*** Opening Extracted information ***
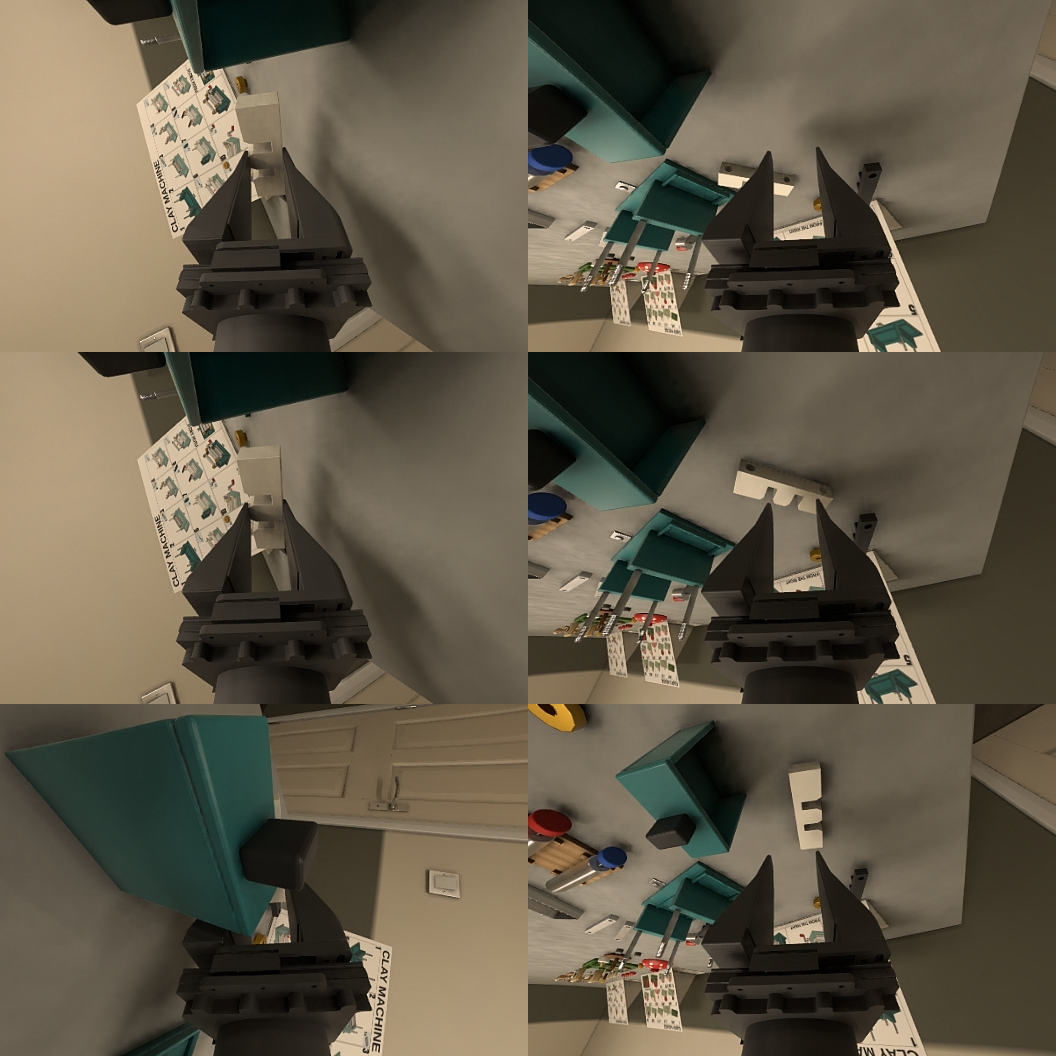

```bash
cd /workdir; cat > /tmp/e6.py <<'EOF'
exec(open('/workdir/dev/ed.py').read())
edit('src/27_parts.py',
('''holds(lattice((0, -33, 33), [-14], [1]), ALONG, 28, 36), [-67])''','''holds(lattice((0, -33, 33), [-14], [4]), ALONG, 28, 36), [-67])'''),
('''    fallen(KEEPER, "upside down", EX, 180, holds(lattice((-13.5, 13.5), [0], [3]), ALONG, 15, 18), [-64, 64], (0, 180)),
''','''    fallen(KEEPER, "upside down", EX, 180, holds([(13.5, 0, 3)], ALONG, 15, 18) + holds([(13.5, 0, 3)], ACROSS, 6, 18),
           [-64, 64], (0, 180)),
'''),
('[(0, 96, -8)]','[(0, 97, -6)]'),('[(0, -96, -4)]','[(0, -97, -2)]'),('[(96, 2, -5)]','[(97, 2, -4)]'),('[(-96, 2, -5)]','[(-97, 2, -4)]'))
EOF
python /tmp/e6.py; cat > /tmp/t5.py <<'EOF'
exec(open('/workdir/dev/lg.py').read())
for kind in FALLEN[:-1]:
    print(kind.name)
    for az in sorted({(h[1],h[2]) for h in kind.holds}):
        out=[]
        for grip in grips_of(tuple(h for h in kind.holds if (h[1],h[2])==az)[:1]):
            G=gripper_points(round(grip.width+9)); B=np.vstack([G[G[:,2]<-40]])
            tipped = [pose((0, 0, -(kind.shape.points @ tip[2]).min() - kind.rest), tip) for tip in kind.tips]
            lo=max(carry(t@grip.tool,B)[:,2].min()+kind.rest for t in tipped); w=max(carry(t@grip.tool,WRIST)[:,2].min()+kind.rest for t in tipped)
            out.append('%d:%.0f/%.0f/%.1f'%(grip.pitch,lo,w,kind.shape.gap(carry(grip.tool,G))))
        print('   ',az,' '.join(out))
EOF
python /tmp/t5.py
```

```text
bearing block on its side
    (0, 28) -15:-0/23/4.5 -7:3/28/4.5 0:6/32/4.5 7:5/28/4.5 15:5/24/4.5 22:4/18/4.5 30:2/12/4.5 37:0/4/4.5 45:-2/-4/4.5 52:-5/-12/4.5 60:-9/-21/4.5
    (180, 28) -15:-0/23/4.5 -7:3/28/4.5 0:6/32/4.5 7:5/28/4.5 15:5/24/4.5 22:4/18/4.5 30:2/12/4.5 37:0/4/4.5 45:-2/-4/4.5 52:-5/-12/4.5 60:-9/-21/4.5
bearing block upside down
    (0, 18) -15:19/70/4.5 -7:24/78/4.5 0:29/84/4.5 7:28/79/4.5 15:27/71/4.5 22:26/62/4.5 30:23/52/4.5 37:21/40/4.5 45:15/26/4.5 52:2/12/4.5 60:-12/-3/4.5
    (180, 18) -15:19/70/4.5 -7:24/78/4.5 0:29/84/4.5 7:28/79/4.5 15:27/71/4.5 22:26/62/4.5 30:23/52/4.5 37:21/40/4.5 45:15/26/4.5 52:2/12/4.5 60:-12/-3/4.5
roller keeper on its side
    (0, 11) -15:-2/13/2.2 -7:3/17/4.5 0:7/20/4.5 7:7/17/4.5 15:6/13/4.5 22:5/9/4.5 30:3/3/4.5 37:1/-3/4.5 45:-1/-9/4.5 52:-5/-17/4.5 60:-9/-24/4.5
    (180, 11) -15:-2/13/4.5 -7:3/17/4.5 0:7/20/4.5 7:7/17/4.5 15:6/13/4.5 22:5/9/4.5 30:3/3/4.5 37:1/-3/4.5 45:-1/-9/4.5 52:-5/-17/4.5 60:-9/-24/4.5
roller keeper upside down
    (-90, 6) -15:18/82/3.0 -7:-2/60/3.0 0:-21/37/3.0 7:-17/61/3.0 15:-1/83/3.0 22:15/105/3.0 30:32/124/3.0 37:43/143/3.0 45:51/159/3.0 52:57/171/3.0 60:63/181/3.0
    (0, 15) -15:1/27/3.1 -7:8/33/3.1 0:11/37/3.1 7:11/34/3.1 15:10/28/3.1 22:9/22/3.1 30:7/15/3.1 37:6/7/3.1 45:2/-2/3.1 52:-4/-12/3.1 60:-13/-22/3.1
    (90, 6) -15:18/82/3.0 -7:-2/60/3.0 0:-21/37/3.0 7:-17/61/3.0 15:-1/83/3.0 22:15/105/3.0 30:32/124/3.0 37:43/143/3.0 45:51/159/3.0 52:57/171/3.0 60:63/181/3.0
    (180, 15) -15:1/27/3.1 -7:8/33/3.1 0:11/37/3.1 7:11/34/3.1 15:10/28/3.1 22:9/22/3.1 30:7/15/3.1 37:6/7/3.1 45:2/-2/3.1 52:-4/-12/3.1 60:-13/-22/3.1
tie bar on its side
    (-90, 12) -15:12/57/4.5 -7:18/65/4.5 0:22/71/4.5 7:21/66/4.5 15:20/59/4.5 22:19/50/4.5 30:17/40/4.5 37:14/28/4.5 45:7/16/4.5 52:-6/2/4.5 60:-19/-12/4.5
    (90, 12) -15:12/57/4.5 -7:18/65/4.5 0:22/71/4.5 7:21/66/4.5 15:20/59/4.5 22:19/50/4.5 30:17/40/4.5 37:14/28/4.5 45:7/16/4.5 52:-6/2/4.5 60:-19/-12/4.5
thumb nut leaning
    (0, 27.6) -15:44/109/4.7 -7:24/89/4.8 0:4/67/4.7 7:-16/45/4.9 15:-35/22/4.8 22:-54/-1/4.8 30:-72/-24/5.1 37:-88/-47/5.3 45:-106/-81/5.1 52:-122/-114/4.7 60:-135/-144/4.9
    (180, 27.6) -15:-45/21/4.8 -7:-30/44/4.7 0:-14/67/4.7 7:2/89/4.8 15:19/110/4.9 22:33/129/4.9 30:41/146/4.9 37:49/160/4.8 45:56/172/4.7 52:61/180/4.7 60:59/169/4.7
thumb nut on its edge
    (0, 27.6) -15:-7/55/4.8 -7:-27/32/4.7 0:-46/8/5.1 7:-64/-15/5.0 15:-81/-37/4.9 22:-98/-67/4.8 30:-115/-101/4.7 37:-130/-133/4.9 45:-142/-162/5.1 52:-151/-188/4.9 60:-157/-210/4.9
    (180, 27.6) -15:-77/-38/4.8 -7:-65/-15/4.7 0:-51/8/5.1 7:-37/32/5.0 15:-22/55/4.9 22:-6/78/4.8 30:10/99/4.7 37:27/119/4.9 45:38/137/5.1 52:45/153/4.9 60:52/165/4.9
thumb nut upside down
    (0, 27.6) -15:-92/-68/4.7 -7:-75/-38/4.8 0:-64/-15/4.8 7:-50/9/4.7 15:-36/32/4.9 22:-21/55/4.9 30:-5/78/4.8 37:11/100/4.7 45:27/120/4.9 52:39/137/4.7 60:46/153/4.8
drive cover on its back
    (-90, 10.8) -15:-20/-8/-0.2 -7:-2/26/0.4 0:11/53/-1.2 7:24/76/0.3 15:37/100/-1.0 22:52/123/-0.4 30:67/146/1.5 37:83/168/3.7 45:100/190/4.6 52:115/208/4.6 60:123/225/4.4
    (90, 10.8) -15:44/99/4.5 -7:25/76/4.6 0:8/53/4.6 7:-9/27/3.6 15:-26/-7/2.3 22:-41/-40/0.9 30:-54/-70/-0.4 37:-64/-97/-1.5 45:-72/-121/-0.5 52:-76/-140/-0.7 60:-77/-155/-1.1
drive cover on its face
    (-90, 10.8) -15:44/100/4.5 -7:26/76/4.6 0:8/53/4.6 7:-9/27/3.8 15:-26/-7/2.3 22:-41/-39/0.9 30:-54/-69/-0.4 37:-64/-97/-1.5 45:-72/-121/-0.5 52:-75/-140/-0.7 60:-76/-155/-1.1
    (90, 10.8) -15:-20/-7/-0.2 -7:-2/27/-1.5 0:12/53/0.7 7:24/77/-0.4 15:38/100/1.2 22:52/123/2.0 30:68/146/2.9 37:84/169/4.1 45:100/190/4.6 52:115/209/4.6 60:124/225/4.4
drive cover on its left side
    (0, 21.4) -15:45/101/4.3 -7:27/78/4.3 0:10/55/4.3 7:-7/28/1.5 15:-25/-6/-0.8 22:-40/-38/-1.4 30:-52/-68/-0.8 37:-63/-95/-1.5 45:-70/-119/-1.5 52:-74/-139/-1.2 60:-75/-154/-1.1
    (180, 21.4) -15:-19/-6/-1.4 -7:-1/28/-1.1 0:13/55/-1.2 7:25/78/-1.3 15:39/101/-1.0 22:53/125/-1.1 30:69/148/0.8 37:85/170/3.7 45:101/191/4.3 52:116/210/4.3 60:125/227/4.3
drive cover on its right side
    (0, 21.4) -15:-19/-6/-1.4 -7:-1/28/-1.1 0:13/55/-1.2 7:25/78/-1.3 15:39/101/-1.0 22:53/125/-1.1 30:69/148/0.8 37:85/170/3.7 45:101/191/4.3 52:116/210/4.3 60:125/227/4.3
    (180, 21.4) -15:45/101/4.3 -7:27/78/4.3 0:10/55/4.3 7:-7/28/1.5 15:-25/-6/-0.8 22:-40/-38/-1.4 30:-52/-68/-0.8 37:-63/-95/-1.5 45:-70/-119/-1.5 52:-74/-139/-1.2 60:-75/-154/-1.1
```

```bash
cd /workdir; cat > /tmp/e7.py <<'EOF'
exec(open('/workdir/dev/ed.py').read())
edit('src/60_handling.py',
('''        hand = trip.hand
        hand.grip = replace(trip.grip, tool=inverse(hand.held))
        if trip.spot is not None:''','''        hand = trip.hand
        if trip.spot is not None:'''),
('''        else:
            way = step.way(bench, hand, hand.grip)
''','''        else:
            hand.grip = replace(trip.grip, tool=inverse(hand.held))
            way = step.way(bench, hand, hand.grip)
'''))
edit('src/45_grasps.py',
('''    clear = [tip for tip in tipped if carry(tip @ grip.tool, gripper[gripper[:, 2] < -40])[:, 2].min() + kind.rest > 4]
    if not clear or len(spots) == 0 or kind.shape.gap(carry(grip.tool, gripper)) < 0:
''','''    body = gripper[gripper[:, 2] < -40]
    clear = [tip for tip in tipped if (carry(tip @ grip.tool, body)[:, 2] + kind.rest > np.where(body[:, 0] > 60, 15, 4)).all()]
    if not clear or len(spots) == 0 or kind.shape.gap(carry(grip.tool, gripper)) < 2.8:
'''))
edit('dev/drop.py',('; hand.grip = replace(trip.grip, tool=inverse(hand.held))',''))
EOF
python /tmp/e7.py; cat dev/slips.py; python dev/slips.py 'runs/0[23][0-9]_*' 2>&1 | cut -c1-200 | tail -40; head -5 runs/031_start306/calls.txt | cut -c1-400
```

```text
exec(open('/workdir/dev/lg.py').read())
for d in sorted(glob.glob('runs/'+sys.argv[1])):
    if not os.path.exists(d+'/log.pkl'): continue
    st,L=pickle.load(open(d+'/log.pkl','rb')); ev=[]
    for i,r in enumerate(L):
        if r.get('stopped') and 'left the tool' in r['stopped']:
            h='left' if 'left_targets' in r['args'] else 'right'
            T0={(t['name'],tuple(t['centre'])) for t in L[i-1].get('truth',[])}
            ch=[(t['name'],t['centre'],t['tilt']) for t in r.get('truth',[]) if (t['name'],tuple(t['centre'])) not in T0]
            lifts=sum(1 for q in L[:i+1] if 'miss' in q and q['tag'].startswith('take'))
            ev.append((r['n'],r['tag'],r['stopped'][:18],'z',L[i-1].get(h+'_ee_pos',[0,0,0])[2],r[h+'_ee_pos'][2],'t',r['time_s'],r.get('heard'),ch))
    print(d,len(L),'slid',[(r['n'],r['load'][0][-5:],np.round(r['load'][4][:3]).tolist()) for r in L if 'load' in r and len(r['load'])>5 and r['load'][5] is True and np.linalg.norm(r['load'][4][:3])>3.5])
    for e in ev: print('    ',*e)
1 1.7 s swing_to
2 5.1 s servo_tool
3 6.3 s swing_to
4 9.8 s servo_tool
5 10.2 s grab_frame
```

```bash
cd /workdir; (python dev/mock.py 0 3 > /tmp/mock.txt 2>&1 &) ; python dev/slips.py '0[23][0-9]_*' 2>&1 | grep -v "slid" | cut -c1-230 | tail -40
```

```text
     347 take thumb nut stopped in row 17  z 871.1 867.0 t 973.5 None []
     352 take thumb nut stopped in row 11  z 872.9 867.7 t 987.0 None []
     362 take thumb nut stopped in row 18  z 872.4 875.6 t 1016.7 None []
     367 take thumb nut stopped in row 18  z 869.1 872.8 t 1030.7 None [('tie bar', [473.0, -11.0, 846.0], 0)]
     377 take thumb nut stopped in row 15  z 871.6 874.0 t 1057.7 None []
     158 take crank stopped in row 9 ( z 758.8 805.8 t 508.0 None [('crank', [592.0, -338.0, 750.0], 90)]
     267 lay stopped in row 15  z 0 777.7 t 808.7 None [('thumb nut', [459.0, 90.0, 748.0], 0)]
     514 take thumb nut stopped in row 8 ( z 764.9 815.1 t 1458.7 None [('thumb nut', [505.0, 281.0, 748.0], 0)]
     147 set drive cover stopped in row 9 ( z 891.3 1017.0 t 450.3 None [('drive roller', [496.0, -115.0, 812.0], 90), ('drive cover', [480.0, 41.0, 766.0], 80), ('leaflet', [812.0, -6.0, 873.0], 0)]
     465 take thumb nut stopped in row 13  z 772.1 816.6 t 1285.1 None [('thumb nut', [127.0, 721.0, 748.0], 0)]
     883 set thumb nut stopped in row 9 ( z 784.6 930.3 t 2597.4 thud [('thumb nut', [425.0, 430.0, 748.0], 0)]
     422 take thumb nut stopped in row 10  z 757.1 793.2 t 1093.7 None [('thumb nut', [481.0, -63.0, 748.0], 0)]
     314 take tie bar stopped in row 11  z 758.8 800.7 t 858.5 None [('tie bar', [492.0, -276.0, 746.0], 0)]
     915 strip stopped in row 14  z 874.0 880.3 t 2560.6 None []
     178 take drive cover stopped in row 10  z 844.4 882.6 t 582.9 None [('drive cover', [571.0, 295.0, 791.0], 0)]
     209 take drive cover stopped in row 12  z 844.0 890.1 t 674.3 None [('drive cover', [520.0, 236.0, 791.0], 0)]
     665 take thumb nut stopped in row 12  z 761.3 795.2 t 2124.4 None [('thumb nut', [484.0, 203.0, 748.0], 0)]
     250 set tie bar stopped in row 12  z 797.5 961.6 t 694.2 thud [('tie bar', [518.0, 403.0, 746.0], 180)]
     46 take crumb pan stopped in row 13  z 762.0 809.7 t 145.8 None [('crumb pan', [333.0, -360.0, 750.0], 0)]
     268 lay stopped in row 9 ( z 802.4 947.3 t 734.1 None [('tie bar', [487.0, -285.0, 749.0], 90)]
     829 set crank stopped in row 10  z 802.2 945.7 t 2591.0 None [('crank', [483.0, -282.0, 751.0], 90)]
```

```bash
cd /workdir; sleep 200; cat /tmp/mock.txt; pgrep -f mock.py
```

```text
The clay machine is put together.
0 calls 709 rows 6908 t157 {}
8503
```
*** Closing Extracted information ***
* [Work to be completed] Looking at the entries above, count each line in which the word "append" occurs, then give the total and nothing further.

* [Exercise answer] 2